The attester defaults to your watcher wallet if left blank. Note the project ID — you'll need it to submit attestations.

Security tip: Consider using a Gnosis Safe as the watcher owner instead of a plain EOA — see the Security: Watcher Ownership section.


Using an existing deployment (watchers & testers)

Use this flow if the contracts are already deployed and you just want to:

  • point your .env to an existing EnergyRegistry / EnergyAttestationResolver,
  • use your own watcher wallet to register a watcher and projects,
  • submit a few example attestations.

Step A — Point .env at the deployment

Ask the deployment owner / protocol operator for:

  • REGISTRY_ADDRESS
  • RESOLVER_ADDRESS
  • SCHEMA_UID

Then update your .env:

PRIVATE_KEY_WATCHER=0x...   # your watcher / attester wallet
REGISTRY_ADDRESS=0x...      # provided by operator
RESOLVER_ADDRESS=0x...      # provided by operator
SCHEMA_UID=0x...            # provided by operator

You do not need PRIVATE_KEY_DEPLOYER if you are only acting as a watcher/tester against an existing deployment.

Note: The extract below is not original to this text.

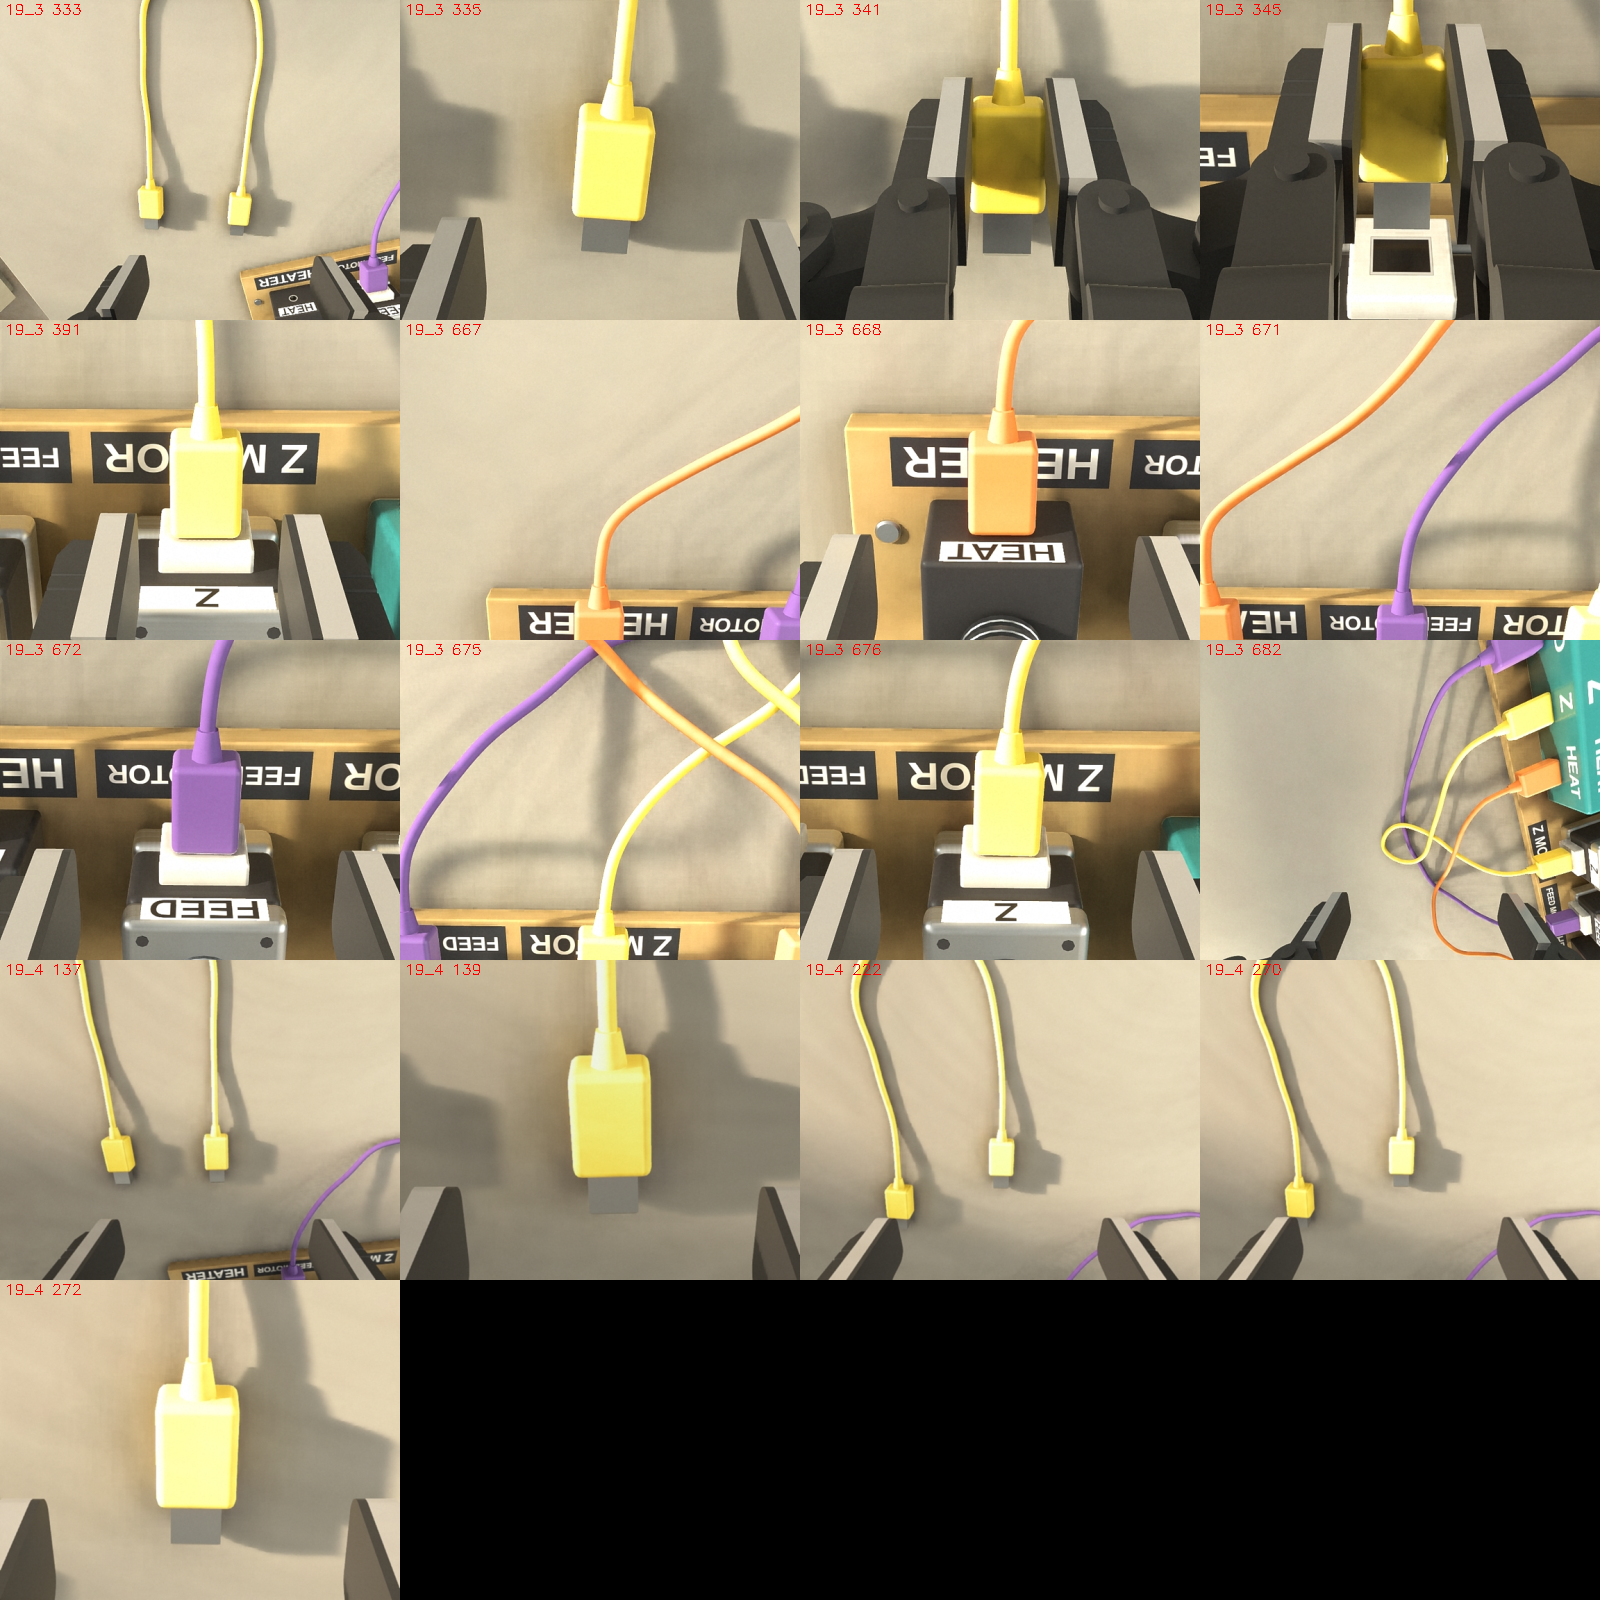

Step B — Register your watcher & project

Run the same setup script, but only with PRIVATE_KEY_WATCHER configured:

npx hardhat run scripts/setup.ts --network amoy

The prompts and outputs are identical to the deployment flow: first register a watcher (Option 1), then a project (Option 2). Note the watcher ID and project ID for later.

The attester defaults to your watcher wallet when you leave the attester address blank.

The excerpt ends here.